United States District Court, S.D. Texas, Houston Division

November 6, 2019

MONICA MCGINNIS, Plaintiff,
v.
HARRIS COUNTY AND KLEIN INDEPENDENT SCHOOL DISTRICT, Defendants.

          MEMORANDUM AND ORDER

          LEE H. ROSENTHAL, CHIEF UNITED STATES DISTRICT JUDGE

         Monica McGinnis sued Harris County, Texas and the Klein Independent School District in state court, asserting claims for trespass to land, civil conspiracy, and violations of her Fourth Amendment rights through 42 U.S.C.§ 1983. She alleged that the defendants intentionally violated her rights and damaged her property when deputies from the Harris County Sheriff's Office executed a warrant and searched her home. (Docket Entry No. 8). Klein ISD timely removed under 28 U.S.C. §§ 1331 and 1446(a). (Docket Entry No. 1). Both defendants have now filed motions to dismiss under Federal Rule of Civil Procedure 12(b)(1), 12(b)(5), and 12(b)(6). (Docket Entries Nos. 10 &16). Ms. McGinnis filed her response to the defendants' motions over two weeks past the extended deadline she sought, and received, in her second motion for extension of time. (Docket Entry No. 21). Klein ISD opposes the late filing of Ms. McGinnis's response to the motions to dismiss. (Docket Entry No. 27). Without addressing the timeliness of the response, and instead considering the arguments it raises, the court grants both Harris County and Klein ISD's motions to dismiss. The reasons are set out below.

         I. Background

         Ms. McGinnis lives with a minor child, F.W.P., in Houston, Texas. (Docket Entry No. 8, ¶ 9). F.W.P. attends elementary school in the Klein Independent School District. (Id.). On February 16, 2017, F.W.P.'s principal reported that a green, leafy substance had fallen from F.W.P.'s pocket. (Id.). Based on the principal's report, Jonathan Sandel, a Harris County Deputy Sheriff, drafted an affidavit requesting a search warrant for the McGinnis home. (Id. at ¶ 10). Based on the affidavit, a Harris County district judge issued a search warrant for the home. (Id.). Ms. McGinnis alleges that during their search, the Harris County Sheriff's deputies destroyed some of her personal property. They found no drugs or other evidence of criminal activity. (Id. at ¶ 11).

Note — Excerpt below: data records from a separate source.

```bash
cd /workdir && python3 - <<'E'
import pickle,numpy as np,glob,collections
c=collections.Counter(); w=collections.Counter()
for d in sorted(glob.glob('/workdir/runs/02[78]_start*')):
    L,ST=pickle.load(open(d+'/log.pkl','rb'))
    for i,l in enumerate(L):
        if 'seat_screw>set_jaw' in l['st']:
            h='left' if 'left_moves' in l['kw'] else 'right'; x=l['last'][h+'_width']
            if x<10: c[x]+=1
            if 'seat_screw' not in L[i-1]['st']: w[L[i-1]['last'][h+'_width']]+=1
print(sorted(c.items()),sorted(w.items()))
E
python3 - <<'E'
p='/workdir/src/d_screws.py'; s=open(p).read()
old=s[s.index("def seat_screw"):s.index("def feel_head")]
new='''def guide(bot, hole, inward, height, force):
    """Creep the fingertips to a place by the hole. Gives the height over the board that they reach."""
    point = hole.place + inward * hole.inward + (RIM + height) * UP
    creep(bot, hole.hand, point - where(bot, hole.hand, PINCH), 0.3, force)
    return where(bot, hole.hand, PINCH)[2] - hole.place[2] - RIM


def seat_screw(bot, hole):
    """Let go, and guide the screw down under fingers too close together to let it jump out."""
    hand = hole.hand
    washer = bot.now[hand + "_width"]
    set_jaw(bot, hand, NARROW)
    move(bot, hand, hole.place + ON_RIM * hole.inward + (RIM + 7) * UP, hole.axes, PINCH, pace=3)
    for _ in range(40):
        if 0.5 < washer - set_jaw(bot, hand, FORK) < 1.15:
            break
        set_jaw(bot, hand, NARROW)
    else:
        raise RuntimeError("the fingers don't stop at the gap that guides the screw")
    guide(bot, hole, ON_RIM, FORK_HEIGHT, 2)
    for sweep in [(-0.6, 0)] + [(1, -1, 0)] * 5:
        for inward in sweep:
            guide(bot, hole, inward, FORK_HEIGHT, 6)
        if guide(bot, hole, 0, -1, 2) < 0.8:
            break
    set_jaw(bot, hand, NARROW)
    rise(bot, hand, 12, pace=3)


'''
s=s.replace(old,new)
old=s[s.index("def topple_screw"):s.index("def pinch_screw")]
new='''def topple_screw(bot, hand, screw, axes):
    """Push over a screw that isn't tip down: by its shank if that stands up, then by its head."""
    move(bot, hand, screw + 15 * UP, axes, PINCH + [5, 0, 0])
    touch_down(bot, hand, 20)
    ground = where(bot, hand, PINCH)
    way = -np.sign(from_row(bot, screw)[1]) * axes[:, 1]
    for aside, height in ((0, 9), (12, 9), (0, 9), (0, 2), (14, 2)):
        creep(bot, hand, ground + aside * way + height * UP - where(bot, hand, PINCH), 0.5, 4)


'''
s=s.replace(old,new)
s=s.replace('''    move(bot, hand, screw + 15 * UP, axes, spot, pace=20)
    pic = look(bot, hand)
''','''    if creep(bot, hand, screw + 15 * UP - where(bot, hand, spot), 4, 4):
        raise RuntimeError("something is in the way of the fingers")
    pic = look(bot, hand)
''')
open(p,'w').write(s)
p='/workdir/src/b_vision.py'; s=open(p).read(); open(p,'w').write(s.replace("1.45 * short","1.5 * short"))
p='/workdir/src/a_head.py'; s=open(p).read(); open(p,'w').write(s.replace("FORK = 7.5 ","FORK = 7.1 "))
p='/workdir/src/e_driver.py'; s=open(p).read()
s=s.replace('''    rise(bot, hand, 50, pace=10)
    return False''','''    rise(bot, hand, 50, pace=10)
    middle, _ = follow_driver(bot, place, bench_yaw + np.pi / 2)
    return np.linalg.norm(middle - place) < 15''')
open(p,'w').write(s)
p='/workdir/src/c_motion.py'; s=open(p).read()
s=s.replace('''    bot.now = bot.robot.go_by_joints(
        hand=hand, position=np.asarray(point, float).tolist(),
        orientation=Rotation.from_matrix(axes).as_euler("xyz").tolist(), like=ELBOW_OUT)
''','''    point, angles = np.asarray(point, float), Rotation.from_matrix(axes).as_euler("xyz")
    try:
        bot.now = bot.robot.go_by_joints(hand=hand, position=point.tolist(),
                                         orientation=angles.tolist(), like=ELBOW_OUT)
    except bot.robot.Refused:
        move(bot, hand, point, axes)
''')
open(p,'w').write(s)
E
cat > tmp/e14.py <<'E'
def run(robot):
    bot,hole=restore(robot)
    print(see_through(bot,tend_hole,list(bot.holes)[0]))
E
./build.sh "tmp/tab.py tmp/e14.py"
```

         Ms. McGinnis now claims that Harris County, through the Sheriff's Office, entered the home without her permission; that Klein ISD, in conjunction with Harris County, conspired against Ms. McGinnis to commit the tort of trespass to land and to violate her Fourth Amendment Rights; and that Klein ISD, through its own police officers, communicated information to the Harris County Sheriff's Office that resulted in the unreasonable search and seizure of her personal property without probable cause. (Id. at ¶¶ 15, 18-20, 23-25).

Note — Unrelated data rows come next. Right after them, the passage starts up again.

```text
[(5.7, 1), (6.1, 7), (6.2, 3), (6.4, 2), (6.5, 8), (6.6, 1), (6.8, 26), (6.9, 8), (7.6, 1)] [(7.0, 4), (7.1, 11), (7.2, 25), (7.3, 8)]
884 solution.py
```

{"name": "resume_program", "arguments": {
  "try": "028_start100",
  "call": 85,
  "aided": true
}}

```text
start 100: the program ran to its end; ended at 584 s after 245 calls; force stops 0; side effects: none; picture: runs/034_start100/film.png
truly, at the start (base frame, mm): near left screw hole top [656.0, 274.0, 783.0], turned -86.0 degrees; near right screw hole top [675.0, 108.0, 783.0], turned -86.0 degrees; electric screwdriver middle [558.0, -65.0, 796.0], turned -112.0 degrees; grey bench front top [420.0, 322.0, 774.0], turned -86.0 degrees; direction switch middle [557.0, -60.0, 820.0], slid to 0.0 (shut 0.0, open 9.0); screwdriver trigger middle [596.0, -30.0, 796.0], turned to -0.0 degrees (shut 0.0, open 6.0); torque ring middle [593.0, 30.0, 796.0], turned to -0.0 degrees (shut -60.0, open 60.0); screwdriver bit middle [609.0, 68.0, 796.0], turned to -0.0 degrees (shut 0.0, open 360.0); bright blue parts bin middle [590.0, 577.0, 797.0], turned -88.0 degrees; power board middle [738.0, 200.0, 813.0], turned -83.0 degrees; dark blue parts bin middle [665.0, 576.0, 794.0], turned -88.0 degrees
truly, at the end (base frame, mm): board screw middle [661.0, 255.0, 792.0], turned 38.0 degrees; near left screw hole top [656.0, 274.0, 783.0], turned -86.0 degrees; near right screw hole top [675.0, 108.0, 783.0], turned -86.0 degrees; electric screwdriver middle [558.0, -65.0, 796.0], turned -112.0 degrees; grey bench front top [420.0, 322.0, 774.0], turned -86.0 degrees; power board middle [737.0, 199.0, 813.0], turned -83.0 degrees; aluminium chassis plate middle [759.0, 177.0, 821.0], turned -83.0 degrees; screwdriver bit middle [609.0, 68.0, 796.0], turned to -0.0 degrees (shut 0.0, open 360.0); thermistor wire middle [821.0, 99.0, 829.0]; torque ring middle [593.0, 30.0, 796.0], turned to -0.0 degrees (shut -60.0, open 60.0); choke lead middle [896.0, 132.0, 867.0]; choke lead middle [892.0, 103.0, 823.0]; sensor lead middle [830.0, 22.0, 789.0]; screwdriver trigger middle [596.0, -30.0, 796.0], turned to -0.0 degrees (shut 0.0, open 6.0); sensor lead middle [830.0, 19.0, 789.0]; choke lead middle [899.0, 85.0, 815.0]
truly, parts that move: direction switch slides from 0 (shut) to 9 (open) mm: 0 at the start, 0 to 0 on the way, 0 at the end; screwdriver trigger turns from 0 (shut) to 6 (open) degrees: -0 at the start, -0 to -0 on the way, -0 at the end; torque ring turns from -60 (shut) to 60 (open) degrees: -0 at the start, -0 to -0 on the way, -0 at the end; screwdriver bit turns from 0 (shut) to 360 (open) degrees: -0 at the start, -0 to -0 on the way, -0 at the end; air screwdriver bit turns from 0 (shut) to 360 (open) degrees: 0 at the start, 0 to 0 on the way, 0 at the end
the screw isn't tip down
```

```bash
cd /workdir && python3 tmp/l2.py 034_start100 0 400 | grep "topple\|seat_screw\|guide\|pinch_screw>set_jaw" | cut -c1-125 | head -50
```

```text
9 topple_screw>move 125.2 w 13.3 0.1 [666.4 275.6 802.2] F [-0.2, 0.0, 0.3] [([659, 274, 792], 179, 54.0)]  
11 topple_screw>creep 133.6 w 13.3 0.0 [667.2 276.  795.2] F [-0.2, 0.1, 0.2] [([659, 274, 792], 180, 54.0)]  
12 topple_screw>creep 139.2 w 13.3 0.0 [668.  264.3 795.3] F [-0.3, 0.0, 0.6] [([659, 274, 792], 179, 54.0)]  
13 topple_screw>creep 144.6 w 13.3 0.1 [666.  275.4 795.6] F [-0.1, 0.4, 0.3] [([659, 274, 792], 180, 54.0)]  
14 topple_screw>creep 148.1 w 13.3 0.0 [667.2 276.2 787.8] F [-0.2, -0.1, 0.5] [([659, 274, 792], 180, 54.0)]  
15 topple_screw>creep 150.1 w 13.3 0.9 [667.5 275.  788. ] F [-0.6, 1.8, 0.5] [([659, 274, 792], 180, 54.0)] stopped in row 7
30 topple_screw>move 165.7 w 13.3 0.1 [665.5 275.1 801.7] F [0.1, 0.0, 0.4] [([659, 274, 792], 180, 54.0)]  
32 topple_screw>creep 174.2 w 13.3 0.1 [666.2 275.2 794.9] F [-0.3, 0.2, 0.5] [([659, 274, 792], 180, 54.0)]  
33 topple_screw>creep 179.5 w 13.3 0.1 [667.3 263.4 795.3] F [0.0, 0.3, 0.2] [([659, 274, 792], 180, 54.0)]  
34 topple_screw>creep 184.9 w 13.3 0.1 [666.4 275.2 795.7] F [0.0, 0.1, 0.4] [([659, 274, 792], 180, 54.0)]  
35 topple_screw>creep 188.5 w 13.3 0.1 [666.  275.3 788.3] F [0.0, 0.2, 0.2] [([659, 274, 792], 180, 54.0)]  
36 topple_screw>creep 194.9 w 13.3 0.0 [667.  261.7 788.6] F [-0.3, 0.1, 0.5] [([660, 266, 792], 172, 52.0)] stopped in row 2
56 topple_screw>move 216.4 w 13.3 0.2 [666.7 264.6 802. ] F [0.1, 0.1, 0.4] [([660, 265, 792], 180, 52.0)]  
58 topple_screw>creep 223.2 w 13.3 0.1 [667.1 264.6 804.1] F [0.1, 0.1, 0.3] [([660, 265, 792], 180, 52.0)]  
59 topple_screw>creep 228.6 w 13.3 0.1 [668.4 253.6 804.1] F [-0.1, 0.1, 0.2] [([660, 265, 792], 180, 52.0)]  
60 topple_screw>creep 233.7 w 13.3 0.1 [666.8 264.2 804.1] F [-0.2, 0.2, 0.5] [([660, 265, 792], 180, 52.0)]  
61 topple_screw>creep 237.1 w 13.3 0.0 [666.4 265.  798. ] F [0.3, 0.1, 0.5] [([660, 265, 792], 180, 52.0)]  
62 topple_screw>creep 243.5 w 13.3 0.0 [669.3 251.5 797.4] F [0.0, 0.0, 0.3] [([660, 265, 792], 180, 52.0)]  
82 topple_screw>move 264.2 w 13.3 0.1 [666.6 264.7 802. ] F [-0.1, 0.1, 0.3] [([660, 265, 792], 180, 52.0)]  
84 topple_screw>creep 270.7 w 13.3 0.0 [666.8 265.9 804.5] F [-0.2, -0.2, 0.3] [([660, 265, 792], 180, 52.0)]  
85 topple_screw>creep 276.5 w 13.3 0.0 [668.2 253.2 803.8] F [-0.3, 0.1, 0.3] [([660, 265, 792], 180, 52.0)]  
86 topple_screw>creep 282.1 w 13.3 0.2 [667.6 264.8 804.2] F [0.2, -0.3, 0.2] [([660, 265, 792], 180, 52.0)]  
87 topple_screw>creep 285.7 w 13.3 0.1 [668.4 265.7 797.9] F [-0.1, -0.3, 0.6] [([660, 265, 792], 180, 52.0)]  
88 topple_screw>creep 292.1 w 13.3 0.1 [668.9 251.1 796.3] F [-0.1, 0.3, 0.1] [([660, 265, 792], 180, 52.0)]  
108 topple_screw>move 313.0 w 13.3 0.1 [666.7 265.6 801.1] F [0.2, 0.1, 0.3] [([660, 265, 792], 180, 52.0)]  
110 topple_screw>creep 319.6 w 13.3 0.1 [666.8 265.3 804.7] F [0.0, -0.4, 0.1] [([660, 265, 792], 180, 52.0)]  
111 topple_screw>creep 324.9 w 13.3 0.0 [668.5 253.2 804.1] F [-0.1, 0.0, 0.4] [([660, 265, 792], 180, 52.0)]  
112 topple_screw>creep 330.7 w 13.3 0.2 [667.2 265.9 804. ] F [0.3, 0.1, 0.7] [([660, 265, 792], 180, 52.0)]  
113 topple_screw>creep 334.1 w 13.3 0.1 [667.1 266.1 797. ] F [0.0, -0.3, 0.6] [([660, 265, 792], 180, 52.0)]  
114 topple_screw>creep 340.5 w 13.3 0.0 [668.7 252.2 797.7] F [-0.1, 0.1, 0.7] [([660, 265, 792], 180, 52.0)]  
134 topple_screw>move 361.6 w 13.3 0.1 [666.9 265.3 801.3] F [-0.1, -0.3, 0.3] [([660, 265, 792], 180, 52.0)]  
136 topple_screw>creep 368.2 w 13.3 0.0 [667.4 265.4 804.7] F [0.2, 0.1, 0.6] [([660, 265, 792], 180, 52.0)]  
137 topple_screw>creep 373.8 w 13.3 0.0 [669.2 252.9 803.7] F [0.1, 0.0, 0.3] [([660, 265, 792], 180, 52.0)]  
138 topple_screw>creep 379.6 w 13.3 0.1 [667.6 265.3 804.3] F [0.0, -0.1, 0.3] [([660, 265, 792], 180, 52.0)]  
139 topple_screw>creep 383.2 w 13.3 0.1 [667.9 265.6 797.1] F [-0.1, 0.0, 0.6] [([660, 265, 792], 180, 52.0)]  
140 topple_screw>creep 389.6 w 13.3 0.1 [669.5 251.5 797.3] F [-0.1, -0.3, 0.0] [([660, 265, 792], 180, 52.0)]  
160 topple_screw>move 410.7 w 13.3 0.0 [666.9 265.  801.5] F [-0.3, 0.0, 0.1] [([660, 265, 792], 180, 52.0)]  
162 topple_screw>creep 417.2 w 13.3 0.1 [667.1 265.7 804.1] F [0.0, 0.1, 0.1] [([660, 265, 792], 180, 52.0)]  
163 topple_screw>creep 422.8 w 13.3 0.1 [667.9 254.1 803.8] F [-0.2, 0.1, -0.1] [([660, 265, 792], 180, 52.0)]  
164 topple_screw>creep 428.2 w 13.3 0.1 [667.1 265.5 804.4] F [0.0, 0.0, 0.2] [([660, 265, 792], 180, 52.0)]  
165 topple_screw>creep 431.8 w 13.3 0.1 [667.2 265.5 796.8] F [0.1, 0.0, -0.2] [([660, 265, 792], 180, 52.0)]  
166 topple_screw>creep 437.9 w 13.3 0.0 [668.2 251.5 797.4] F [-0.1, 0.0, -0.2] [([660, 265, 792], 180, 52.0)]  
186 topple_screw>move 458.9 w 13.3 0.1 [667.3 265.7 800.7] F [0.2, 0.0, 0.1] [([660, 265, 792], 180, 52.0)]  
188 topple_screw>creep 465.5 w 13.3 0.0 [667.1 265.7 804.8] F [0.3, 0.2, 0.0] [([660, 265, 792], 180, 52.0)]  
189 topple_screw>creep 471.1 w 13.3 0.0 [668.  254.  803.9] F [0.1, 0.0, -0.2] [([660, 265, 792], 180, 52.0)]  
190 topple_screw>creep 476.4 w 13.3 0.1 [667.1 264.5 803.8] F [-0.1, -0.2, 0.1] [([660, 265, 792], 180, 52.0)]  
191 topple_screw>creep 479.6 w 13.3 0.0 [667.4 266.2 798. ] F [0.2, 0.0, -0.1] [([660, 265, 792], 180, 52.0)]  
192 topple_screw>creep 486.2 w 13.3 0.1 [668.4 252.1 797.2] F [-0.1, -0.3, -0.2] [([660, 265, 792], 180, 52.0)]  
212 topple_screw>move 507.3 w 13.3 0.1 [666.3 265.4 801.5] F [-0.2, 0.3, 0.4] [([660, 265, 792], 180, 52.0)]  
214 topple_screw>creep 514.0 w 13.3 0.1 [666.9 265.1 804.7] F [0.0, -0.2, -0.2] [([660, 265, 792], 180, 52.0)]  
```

         In their motions to dismiss, Harris County and Klein ISD argue that governmental immunity bars Ms. McGinnis's state law tort claims. (Docket Entries Nos. 10 & 16). They also argue that her amended complaint does not plead sufficient facts to state a claim for her federal conspiracy and § 1983 claims. (Docket Entries Nos. 10 &16). At the hearing on these motions, Ms. McGinnis did not argue her state-law claims.

         II. Dismissal under Rule 12(b)(1): Subject-Matter Jurisdiction

         “[W]hen, as here, ‘a Rule 12(b)(1) motion is filed in conjunction with other Rule 12 motions, the court should consider the Rule 12(b)(1) jurisdictional attack before addressing any attack on the merits.'” In re Great Lakes Dredge & Dock Co., 624 F.3d 201, 209 (5th Cir. 2010) (quoting Ramming v. United States, 281 F.3d 158, 161 (5th Cir. 2001)). This jurisdictional approach prevents courts from issuing advisory opinions. Steel Co. v. Citizens for a Better Env't, 523 U.S. 83, 101, 118 S.Ct. 1003, 140 L.Ed.2d 210 (1998).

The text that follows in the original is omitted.